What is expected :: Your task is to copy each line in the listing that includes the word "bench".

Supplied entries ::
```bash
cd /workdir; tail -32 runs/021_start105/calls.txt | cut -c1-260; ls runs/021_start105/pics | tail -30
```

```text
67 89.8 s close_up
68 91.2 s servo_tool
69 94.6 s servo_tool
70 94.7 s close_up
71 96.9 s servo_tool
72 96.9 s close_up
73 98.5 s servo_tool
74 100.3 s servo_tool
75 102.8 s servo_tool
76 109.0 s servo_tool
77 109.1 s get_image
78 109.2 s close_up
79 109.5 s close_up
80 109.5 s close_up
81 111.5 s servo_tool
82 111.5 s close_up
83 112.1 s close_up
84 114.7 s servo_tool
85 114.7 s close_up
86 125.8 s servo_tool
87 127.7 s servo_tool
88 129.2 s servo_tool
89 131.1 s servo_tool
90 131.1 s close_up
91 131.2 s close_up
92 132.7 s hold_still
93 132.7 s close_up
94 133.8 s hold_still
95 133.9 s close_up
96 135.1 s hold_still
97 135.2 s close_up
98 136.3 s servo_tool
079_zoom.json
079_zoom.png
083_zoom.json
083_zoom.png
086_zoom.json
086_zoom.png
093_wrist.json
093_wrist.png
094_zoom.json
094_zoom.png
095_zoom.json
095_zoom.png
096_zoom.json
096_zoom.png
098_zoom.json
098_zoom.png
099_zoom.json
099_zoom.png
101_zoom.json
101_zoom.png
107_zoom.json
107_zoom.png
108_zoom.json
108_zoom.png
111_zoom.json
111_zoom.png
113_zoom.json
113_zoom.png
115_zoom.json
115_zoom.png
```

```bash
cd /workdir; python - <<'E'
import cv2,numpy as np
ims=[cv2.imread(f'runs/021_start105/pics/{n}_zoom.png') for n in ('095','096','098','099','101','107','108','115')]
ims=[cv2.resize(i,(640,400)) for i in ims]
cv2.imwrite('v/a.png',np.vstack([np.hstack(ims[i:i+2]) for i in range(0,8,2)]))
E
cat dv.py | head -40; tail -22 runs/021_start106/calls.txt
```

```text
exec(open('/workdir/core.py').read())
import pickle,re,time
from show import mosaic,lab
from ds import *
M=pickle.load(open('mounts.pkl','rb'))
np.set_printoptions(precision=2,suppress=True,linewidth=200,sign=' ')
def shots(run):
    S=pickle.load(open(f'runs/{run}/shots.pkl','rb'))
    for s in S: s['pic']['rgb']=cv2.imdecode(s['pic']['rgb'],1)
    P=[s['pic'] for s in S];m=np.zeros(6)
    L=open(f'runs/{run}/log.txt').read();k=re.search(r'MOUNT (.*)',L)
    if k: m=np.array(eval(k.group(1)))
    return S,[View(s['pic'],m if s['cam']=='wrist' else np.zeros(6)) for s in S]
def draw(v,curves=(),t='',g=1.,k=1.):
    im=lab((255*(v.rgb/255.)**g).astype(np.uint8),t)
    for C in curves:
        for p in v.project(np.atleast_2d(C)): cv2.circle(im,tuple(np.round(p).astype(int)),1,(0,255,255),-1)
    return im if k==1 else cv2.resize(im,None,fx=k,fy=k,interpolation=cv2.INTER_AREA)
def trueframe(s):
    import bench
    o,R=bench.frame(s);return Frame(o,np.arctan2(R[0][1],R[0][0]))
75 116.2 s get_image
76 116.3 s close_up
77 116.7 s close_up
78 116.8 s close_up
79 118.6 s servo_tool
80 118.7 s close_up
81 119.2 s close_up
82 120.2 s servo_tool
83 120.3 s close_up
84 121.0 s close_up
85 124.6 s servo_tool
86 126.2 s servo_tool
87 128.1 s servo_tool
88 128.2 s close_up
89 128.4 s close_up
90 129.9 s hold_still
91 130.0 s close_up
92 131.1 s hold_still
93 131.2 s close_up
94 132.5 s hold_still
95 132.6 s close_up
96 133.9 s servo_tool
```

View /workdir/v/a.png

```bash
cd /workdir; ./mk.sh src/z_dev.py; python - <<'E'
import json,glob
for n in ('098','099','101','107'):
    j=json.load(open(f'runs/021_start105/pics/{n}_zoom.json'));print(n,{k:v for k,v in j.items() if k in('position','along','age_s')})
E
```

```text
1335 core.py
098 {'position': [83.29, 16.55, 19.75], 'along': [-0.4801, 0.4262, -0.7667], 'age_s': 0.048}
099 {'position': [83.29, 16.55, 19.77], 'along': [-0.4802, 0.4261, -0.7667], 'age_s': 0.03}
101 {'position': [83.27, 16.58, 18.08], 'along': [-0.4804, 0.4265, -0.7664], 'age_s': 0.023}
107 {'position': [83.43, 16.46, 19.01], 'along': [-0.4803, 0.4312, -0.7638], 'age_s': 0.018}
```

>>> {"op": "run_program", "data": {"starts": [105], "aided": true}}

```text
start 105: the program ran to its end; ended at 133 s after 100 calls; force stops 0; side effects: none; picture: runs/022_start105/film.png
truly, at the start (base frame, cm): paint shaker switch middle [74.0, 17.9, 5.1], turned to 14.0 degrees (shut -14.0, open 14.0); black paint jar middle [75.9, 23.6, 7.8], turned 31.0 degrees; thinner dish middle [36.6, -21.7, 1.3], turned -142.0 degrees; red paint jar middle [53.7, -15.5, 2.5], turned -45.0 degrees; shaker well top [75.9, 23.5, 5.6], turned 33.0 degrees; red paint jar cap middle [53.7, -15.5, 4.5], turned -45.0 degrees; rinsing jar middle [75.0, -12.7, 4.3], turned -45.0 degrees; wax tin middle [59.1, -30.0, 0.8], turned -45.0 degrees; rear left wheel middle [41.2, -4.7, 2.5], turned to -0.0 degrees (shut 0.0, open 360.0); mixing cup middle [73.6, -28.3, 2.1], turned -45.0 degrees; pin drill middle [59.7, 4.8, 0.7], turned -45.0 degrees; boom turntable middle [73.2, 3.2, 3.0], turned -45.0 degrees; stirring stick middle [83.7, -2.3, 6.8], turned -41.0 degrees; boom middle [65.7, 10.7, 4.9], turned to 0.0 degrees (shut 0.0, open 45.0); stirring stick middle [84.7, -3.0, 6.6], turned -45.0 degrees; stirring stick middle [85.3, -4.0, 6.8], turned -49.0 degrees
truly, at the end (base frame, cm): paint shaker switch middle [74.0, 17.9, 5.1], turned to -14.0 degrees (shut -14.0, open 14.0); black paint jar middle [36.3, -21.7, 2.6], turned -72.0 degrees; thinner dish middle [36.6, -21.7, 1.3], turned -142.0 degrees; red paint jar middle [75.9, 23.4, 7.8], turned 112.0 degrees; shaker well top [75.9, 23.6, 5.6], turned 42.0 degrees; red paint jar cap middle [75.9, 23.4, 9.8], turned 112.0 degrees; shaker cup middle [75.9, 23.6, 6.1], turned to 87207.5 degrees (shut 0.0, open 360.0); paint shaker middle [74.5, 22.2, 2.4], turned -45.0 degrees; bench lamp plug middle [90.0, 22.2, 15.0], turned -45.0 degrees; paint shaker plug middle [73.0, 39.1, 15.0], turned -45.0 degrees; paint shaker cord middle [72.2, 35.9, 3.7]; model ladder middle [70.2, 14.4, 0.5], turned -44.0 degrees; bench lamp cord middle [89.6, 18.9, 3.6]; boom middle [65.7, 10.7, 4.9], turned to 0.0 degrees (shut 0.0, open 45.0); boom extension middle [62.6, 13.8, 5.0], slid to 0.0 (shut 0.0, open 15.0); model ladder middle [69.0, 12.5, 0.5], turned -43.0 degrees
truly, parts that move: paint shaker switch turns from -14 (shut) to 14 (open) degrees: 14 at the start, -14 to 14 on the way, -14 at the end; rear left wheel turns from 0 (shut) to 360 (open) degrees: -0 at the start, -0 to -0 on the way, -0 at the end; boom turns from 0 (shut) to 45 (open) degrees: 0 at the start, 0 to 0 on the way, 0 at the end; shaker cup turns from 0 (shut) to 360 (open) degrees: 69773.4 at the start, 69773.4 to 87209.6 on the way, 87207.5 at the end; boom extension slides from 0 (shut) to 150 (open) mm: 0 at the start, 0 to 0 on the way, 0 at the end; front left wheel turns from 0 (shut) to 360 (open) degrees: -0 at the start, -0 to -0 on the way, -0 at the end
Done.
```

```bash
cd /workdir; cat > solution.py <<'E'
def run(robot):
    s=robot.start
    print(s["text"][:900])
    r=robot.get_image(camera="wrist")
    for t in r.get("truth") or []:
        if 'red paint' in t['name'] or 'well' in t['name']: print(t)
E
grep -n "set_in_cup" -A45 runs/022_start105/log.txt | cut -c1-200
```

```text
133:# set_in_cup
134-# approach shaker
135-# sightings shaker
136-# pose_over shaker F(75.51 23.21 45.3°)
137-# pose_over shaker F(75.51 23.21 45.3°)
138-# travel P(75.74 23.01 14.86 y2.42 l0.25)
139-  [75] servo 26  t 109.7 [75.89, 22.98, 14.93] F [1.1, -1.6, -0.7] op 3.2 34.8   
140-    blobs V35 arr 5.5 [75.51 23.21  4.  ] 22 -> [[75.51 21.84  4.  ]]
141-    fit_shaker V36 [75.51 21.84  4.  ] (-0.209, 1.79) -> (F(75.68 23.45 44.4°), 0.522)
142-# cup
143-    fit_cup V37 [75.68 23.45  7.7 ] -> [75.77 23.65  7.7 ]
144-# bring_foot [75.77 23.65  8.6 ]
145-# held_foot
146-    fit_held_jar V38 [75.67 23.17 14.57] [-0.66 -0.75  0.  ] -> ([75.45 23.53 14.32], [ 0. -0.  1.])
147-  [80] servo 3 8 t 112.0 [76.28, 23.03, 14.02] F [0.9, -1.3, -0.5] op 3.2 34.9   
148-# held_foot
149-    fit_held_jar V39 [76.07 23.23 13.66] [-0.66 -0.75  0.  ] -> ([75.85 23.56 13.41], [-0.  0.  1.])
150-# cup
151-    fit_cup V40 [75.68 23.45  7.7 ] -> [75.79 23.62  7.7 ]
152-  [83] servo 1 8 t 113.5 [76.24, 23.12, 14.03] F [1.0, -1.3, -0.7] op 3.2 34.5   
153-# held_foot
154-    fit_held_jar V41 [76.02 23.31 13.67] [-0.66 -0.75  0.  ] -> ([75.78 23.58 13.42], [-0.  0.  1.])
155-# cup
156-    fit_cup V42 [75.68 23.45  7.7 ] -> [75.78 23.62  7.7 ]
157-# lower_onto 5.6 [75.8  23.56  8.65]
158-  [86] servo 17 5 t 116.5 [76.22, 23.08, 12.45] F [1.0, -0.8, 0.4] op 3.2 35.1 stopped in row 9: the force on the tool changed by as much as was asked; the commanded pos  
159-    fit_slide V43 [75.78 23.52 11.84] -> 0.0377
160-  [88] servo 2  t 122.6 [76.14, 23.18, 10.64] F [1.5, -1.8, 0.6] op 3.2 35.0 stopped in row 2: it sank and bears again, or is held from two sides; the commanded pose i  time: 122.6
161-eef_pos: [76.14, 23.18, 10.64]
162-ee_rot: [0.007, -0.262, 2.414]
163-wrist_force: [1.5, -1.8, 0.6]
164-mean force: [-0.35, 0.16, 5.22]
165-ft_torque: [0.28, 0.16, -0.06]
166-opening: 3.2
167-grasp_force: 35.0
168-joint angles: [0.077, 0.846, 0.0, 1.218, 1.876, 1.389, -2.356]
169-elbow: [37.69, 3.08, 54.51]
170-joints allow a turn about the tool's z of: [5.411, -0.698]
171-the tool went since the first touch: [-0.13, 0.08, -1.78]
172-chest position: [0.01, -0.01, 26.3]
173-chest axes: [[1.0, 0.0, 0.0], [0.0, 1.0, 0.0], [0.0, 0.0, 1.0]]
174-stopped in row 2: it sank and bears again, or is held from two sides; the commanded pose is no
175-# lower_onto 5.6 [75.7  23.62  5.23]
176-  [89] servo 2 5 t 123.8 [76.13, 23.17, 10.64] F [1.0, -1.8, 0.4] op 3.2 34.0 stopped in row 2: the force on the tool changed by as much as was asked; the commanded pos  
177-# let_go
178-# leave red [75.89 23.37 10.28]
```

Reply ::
    import bench
    o,R=bench.frame(s);return Frame(o,np.arctan2(R[0][1],R[0][0]))
truly, at the end (base frame, cm): paint shaker switch middle [74.0, 17.9, 5.1], turned to -14.0 degrees (shut -14.0, open 14.0); black paint jar middle [36.3, -21.7, 2.6], turned -72.0 degrees; thinner dish middle [36.6, -21.7, 1.3], turned -142.0 degrees; red paint jar middle [75.9, 23.4, 7.8], turned 112.0 degrees; shaker well top [75.9, 23.6, 5.6], turned 42.0 degrees; red paint jar cap middle [75.9, 23.4, 9.8], turned 112.0 degrees; shaker cup middle [75.9, 23.6, 6.1], turned to 87207.5 degrees (shut 0.0, open 360.0); paint shaker middle [74.5, 22.2, 2.4], turned -45.0 degrees; bench lamp plug middle [90.0, 22.2, 15.0], turned -45.0 degrees; paint shaker plug middle [73.0, 39.1, 15.0], turned -45.0 degrees; paint shaker cord middle [72.2, 35.9, 3.7]; model ladder middle [70.2, 14.4, 0.5], turned -44.0 degrees; bench lamp cord middle [89.6, 18.9, 3.6]; boom middle [65.7, 10.7, 4.9], turned to 0.0 degrees (shut 0.0, open 45.0); boom extension middle [62.6, 13.8, 5.0], slid to 0.0 (shut 0.0, open 15.0); model ladder middle [69.0, 12.5, 0.5], turned -43.0 degrees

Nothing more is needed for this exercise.